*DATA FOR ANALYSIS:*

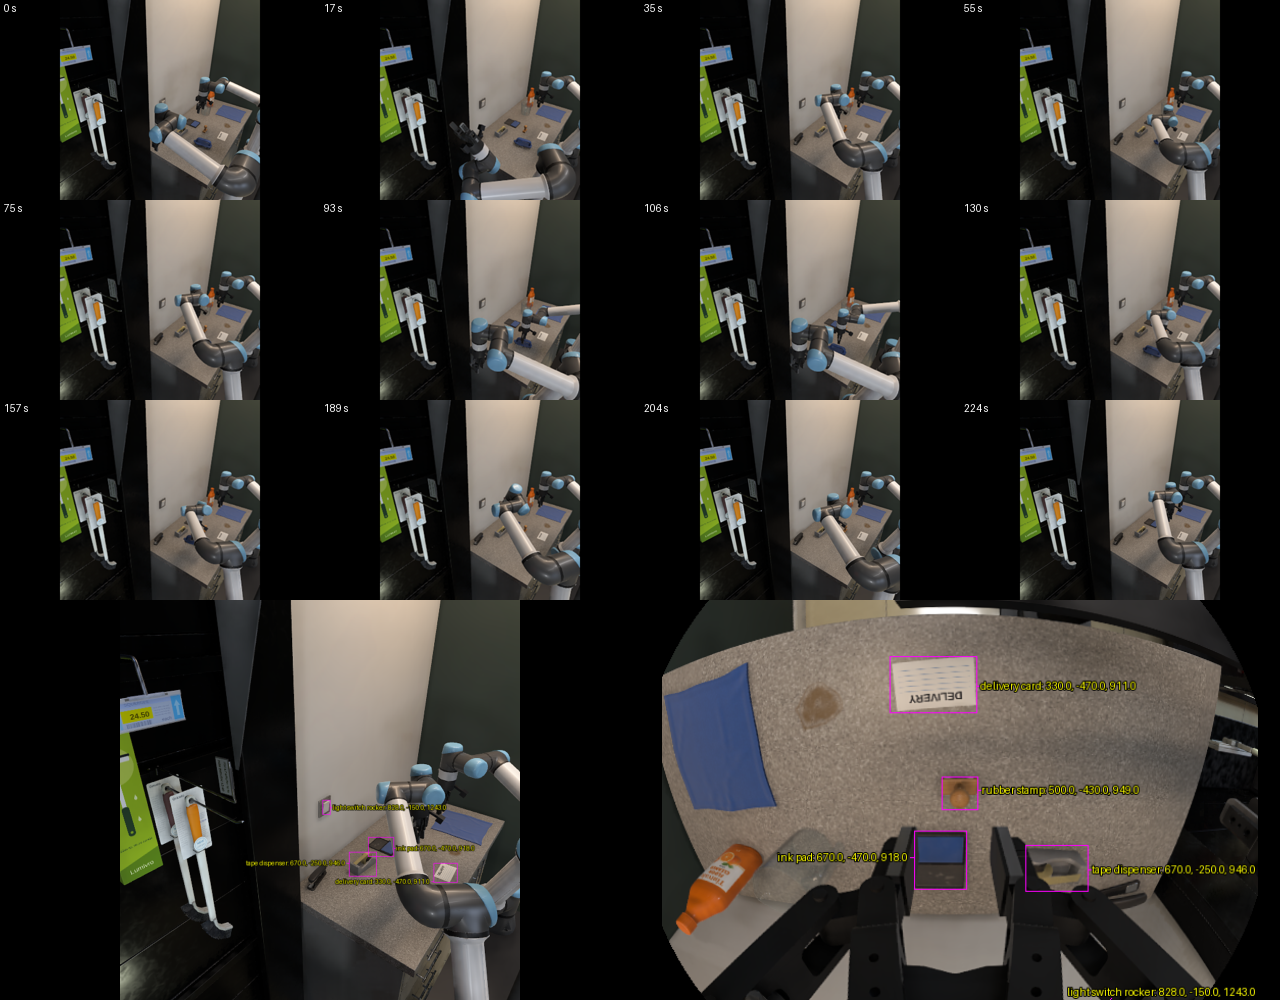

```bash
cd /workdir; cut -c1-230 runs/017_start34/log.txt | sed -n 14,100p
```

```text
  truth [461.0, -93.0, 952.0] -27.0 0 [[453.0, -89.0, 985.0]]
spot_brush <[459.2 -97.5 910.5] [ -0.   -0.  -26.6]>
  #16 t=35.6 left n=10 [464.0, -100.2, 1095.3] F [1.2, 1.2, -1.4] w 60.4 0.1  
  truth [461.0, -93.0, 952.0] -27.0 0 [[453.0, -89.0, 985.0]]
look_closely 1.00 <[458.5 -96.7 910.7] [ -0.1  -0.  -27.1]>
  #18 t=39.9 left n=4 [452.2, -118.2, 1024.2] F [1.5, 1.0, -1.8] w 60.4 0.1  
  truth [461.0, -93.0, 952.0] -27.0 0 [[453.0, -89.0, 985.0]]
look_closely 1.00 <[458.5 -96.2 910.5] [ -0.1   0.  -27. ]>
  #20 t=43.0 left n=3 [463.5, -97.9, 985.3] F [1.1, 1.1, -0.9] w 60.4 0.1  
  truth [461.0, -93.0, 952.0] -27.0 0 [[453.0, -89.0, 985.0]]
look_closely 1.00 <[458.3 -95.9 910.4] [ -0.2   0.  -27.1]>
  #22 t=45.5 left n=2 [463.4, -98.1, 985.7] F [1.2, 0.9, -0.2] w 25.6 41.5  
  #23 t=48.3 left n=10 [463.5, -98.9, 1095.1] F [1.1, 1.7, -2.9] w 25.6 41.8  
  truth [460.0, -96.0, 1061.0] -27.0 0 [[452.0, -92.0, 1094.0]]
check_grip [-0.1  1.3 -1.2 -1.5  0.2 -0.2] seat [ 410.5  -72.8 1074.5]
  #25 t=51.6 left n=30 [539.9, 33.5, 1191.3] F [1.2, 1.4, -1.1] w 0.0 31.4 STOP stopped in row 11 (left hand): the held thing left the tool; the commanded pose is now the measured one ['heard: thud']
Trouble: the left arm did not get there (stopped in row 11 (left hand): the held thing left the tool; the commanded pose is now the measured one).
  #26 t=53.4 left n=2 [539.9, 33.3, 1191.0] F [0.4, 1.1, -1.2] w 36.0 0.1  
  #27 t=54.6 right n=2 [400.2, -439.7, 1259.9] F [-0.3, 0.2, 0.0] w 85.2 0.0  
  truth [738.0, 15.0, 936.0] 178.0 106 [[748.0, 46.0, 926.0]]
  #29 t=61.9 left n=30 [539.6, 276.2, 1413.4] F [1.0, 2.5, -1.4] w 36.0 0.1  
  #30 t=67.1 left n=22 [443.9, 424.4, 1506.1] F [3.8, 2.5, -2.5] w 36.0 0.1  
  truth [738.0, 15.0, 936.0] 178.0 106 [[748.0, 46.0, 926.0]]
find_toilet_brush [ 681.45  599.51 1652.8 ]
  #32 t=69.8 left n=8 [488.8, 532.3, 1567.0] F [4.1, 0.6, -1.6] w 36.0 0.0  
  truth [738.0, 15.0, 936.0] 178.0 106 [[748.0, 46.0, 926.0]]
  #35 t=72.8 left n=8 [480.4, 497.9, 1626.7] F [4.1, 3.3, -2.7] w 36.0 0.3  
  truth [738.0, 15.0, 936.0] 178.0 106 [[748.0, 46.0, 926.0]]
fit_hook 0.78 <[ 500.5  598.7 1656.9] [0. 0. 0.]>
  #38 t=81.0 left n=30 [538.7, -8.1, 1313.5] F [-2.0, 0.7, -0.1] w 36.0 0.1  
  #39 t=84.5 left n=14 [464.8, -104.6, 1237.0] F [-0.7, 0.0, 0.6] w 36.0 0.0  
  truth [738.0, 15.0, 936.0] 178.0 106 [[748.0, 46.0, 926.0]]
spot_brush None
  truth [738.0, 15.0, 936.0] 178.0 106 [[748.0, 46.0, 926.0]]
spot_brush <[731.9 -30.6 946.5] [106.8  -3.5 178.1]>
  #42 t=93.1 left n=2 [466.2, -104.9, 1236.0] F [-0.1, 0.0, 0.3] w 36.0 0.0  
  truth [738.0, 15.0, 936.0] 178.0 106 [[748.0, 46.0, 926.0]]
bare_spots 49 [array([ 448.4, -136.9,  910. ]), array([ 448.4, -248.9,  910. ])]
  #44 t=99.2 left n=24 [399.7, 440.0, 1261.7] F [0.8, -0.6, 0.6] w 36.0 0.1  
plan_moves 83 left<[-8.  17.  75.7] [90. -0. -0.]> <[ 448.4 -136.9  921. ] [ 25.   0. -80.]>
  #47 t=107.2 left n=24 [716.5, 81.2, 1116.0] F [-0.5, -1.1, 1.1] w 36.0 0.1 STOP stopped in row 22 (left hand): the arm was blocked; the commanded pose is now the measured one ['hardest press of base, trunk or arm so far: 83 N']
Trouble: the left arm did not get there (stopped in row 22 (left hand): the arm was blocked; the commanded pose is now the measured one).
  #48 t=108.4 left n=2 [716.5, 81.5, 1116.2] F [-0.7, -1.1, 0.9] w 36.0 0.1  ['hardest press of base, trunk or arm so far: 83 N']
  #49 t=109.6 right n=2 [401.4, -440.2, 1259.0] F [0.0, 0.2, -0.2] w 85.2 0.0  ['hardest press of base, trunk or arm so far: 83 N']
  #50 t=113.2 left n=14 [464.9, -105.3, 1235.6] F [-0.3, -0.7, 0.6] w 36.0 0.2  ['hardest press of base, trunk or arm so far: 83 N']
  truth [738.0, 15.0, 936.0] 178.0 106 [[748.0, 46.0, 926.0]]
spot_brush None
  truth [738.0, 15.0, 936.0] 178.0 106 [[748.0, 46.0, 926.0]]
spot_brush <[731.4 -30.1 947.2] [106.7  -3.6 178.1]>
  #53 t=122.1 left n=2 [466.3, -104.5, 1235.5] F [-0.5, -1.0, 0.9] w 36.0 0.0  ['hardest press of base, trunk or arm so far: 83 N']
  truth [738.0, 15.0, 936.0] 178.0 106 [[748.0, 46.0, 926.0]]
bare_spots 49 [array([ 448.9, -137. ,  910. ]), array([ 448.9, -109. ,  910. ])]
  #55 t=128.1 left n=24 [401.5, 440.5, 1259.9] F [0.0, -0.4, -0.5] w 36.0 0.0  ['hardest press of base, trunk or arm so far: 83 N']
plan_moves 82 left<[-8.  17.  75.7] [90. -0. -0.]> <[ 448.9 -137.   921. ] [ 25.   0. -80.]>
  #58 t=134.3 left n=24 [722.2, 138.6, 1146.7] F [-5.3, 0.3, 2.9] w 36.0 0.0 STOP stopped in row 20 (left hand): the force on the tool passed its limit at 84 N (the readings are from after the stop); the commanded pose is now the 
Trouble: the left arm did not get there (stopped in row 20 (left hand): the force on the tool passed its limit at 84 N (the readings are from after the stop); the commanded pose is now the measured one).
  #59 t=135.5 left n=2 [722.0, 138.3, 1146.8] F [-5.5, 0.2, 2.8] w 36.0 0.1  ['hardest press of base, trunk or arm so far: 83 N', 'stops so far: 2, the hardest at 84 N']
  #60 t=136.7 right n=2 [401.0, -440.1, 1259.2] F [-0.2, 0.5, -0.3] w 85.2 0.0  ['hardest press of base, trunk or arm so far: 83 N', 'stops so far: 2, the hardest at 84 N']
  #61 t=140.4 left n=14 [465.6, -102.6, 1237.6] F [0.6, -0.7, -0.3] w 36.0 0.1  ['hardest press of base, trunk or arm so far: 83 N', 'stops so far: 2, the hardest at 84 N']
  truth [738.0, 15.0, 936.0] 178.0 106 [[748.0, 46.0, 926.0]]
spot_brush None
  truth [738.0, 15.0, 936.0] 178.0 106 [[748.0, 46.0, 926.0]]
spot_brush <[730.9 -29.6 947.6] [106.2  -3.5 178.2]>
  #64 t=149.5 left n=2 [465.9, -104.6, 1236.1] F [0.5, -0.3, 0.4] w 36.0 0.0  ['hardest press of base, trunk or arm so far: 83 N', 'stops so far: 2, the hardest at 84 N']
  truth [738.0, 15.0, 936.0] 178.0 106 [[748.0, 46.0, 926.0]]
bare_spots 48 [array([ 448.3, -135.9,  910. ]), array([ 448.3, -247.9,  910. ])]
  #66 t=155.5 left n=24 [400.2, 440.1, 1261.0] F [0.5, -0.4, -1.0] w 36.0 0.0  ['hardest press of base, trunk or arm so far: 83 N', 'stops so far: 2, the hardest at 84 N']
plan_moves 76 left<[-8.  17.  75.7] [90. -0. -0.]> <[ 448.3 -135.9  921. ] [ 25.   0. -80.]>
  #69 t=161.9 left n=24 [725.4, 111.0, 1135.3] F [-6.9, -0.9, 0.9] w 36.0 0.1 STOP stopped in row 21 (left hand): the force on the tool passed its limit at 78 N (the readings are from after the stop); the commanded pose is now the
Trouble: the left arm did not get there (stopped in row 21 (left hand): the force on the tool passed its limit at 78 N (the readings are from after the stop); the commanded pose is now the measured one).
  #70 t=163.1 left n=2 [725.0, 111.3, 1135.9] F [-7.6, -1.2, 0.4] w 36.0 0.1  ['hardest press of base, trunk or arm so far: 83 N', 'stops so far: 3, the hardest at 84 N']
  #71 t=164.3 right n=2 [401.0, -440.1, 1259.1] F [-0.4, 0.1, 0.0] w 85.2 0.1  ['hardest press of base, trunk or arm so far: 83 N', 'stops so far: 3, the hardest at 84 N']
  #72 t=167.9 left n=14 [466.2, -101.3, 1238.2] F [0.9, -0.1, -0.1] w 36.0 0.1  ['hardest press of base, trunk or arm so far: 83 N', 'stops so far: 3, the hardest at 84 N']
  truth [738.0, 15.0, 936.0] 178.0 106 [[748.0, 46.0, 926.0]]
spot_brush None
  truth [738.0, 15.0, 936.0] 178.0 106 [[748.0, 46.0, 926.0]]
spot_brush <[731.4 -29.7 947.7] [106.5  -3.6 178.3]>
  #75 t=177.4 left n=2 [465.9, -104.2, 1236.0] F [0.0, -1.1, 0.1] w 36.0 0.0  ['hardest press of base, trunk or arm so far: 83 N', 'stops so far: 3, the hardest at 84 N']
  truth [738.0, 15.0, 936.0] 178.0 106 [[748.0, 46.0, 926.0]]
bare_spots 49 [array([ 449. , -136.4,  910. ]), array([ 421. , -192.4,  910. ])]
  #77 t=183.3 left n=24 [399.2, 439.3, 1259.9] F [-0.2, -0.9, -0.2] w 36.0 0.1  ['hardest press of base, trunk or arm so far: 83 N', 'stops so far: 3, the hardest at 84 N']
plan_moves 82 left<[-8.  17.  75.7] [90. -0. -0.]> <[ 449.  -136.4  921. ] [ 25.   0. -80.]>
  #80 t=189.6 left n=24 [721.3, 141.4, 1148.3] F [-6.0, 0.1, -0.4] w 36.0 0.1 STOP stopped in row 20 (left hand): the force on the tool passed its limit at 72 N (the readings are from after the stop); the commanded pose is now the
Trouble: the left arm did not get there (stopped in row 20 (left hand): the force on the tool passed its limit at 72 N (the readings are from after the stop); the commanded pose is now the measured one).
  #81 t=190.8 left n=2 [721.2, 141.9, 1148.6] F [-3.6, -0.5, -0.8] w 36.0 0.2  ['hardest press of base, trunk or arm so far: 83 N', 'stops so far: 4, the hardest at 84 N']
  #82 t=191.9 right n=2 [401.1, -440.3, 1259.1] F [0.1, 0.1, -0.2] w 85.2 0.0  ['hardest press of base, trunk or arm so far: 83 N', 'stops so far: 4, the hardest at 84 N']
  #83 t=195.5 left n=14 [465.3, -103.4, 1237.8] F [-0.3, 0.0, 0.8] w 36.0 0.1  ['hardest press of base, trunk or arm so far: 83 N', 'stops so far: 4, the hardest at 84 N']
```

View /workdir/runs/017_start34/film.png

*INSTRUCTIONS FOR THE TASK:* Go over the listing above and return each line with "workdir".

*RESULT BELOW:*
cd /workdir; cut -c1-230 runs/017_start34/log.txt | sed -n 14,100p
View /workdir/runs/017_start34/film.png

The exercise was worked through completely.